Recensione – Wilfred (Stagione 4)

Trama:
Ryan cercherà di scoprire la verità dietro il “Gregge del Grigio Pastore”.

Cast:
Elijah Wood, Jason Gann, Fiona Gubelmann, Dorian Brown e Chris Klein.

Wilfred, creatura nata dalla mente di Jason Gann, Adam Zwar e David Zuckerman, basata sull’omonima serie televisiva australiana andata in onda dal 2007 al 2010, seppe riproporsi in maniera piuttosto riuscita in territorio statunitense, grazie a una sceneggiatura che ne cambiava in buona parte la trama, ma senza snaturare ciò che la serie era (e voleva) essere: uno show fuori dagli schemi, demenziale, per certi versi estremamente volgare, ma che all’interno aveva delle menti così geniali da riuscire ad operare su più livelli raggiungendo, il molte delle volte, tinte drammatiche che toccavano dentro lo spettatore con inaudita potenza.

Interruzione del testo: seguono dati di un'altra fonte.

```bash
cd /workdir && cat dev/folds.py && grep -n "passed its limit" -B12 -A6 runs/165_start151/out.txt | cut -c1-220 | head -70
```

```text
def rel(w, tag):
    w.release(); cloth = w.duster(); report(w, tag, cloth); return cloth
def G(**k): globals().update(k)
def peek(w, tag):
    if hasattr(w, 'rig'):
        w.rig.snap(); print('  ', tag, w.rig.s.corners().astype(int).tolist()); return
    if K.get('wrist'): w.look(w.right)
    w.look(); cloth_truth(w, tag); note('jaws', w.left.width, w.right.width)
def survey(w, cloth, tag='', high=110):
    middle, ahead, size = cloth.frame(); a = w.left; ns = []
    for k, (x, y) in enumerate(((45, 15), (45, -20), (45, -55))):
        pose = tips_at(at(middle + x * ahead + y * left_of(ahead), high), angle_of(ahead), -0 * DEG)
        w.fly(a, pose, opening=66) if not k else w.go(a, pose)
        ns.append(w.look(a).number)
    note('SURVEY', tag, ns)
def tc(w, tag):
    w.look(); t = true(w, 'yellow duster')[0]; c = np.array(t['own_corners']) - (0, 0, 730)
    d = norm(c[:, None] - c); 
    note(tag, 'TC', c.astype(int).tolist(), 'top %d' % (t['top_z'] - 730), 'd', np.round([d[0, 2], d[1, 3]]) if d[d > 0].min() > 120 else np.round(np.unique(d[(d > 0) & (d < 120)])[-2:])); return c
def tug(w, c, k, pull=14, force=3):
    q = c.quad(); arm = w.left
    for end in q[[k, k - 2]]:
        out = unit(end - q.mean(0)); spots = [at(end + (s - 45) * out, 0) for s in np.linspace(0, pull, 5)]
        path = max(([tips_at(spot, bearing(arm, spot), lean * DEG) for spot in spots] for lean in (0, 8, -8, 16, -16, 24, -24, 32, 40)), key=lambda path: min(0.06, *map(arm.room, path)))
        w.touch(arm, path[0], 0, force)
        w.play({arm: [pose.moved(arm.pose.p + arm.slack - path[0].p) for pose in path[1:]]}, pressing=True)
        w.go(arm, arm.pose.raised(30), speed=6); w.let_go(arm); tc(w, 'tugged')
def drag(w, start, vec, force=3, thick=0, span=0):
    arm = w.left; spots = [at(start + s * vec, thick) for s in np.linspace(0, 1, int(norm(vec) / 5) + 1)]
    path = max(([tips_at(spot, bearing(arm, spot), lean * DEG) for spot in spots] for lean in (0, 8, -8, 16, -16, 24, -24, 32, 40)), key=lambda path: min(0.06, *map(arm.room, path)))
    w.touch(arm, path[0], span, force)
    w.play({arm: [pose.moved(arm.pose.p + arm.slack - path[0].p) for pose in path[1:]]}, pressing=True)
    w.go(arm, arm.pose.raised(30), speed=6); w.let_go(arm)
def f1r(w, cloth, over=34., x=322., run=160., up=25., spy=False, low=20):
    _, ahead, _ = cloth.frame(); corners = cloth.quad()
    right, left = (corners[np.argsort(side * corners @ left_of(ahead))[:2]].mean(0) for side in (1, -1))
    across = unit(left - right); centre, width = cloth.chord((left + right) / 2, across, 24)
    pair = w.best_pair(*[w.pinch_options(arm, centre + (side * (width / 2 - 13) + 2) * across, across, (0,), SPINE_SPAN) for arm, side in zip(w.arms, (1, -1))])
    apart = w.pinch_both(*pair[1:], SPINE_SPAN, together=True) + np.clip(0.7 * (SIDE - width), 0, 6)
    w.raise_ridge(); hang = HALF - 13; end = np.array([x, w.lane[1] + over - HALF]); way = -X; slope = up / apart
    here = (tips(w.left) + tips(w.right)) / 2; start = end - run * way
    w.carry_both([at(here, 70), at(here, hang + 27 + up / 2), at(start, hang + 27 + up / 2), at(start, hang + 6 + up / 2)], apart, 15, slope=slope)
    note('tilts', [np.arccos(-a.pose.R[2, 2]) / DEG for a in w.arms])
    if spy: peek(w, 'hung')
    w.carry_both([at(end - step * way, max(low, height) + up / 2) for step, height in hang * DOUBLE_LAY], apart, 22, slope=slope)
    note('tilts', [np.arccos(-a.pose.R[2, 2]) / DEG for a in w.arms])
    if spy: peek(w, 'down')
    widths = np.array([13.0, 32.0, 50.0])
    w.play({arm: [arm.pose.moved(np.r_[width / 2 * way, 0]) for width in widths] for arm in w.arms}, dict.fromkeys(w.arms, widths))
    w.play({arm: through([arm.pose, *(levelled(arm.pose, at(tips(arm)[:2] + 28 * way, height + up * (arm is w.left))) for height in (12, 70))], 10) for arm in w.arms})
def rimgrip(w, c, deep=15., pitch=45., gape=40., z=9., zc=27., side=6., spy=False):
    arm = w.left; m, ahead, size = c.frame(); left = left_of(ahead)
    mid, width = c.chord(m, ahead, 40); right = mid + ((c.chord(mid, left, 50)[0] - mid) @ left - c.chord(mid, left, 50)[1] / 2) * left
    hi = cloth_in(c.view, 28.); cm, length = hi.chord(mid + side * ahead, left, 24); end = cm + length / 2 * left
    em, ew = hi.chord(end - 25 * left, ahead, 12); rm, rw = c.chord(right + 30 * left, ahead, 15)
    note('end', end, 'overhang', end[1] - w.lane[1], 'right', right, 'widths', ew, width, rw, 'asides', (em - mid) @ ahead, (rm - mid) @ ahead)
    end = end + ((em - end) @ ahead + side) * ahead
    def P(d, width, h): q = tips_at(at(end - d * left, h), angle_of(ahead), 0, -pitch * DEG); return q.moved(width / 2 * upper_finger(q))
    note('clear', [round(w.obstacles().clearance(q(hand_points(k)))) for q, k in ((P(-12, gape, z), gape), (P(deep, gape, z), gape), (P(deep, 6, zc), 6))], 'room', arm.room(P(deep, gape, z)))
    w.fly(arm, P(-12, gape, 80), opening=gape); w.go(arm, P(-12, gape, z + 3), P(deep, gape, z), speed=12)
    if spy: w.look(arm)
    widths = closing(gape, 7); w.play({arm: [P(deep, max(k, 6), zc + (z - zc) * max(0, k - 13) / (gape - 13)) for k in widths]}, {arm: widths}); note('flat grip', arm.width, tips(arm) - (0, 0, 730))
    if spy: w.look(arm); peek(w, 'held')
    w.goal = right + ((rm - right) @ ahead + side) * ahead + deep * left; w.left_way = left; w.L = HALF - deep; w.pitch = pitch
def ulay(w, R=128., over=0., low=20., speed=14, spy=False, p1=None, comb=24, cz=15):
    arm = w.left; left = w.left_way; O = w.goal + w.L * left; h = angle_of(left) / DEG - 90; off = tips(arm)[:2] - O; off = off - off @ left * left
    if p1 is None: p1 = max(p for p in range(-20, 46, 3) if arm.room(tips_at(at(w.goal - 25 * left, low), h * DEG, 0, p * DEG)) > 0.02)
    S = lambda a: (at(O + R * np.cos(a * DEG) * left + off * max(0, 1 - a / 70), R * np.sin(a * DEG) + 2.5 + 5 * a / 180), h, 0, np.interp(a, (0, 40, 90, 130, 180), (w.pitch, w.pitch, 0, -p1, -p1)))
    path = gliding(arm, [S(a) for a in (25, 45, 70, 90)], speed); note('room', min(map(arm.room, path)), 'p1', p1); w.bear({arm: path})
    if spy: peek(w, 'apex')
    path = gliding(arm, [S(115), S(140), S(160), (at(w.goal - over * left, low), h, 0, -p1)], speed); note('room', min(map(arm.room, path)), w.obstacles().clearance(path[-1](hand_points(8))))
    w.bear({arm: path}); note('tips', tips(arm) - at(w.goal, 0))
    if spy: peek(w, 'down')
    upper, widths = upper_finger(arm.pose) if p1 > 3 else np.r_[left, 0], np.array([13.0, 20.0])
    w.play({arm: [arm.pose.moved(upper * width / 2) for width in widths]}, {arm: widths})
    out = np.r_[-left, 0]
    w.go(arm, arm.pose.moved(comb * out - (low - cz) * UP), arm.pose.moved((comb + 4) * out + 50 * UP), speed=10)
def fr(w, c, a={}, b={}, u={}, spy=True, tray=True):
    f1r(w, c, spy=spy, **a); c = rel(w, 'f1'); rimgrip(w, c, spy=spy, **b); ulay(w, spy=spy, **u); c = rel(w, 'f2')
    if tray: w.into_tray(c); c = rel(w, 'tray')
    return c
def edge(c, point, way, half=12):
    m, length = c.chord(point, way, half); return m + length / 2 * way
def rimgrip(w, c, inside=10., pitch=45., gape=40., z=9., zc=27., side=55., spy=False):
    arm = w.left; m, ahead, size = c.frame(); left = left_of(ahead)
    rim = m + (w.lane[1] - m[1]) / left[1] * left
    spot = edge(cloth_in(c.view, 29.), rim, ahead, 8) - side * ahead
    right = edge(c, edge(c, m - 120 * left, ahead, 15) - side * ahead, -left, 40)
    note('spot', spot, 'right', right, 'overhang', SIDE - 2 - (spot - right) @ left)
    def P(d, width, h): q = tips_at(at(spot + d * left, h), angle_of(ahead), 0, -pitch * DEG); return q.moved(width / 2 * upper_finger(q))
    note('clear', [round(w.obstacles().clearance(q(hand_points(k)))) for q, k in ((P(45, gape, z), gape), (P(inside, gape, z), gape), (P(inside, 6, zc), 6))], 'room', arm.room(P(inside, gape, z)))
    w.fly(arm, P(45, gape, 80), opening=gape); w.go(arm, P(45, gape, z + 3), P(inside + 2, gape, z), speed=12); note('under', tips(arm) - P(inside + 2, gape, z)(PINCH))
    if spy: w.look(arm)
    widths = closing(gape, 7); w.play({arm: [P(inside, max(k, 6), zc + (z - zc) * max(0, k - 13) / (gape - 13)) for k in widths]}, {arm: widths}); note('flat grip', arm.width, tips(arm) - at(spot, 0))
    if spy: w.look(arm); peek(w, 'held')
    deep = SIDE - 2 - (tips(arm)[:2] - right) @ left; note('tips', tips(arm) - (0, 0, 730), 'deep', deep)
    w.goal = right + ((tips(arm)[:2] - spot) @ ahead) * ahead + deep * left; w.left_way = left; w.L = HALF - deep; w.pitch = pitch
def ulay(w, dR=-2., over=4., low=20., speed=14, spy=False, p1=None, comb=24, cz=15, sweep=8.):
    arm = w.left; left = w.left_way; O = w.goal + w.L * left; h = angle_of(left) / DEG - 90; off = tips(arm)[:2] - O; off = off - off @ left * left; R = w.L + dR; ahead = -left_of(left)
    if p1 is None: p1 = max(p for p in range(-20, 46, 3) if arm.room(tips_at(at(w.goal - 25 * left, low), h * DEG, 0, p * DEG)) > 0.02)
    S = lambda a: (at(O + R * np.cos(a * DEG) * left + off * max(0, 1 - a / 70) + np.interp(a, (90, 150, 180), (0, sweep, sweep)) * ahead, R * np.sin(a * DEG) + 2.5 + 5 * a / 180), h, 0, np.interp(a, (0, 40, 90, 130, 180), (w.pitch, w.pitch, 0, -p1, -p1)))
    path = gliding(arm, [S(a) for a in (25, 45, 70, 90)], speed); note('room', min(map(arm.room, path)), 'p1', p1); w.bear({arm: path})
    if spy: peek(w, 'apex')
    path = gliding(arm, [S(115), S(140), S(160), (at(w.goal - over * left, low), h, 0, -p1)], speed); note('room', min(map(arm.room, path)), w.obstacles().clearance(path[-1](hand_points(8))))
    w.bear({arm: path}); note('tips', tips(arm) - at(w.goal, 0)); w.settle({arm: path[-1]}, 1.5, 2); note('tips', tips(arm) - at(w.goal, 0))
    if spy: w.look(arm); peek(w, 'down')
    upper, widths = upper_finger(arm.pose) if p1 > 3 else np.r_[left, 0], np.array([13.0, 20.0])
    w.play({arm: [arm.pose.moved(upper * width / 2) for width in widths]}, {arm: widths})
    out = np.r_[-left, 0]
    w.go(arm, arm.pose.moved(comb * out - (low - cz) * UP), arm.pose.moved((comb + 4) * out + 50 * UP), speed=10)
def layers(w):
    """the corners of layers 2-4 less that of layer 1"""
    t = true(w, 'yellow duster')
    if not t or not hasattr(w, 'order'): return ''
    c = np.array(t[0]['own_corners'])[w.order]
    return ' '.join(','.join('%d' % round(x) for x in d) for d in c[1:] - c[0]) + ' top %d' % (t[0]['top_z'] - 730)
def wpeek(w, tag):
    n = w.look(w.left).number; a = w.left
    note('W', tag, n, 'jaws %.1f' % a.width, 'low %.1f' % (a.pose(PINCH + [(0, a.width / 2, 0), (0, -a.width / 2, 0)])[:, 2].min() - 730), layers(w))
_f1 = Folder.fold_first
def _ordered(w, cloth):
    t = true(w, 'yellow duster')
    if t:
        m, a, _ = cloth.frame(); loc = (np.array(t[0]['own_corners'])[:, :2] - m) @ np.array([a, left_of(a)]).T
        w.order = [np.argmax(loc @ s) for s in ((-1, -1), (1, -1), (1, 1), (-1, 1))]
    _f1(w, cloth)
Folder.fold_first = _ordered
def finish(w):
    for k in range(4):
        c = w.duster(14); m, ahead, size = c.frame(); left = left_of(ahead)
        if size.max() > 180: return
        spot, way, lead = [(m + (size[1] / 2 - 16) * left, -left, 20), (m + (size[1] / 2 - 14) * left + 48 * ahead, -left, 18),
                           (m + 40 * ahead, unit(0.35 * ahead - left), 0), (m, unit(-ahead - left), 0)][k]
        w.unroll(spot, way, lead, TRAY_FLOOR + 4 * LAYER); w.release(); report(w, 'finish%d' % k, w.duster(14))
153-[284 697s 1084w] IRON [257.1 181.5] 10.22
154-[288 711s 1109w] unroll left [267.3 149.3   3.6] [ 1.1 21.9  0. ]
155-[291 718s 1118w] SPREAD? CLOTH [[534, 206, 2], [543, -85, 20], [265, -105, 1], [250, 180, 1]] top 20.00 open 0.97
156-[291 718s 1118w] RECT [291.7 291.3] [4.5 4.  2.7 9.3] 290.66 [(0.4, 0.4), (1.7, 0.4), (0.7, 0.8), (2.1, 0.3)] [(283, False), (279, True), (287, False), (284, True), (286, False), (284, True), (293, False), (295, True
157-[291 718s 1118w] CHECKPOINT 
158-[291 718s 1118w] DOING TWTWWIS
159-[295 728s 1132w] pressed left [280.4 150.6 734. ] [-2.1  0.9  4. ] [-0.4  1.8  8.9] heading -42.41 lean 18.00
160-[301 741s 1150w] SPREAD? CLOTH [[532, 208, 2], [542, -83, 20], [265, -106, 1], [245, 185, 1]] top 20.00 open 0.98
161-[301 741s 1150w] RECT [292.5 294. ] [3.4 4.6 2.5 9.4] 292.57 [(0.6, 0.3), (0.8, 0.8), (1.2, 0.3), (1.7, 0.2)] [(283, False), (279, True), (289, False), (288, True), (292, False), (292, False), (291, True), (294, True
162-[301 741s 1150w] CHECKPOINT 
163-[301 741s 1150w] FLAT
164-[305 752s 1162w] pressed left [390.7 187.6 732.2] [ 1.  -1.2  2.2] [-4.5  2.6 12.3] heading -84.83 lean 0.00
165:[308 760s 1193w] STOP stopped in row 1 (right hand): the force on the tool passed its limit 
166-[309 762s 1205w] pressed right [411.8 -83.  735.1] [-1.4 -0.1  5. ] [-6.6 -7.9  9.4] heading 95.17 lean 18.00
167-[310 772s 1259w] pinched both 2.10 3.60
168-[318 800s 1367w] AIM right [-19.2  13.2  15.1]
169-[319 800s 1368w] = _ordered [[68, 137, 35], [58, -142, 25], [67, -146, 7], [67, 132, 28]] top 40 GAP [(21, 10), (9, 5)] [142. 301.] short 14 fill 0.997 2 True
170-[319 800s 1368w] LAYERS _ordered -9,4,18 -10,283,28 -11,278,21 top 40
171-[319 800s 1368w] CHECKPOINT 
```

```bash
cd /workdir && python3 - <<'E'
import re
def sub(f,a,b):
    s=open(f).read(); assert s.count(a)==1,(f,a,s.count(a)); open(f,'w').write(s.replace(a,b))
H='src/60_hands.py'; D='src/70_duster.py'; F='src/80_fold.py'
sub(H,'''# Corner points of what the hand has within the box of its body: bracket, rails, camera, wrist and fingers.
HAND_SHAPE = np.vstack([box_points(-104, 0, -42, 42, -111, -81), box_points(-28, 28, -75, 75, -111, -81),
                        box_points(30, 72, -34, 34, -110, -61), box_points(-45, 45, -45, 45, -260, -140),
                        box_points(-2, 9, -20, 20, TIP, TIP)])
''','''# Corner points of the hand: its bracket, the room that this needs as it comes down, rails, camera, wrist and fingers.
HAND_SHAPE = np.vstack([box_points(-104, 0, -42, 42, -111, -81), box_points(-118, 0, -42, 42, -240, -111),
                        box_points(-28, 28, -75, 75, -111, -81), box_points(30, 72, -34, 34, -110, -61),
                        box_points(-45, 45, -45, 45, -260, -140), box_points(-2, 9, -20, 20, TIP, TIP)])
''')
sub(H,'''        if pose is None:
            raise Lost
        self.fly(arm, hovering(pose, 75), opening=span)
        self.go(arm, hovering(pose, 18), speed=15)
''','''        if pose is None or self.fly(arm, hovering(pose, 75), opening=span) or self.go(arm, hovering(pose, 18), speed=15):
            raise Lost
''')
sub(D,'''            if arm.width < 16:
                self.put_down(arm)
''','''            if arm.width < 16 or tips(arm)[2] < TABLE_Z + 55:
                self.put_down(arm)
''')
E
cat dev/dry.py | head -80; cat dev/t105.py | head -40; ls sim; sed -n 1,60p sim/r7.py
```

Sono passati ben quattro anni dalla prima messa in onda, e per quanto molti aspetti all’interno della serie risultino già visti o manchino di una certa freschezza iniziale, non si può di certo negare che Wilfred ne abbia fatta di strada. Questa quarta (e ultima) stagione, non è semplicemente quella che in soli dieci episodi deve dare risposte a misteri che si portano dietro da anni e anni, ma è anche quella che lo deve fare rischiando, rinnovando una formula ridondante e vetusta Un risultato non dei più riusciti e che offre una stagione altalenante, con scelte rivedibili e con un finale estremamente divisorio.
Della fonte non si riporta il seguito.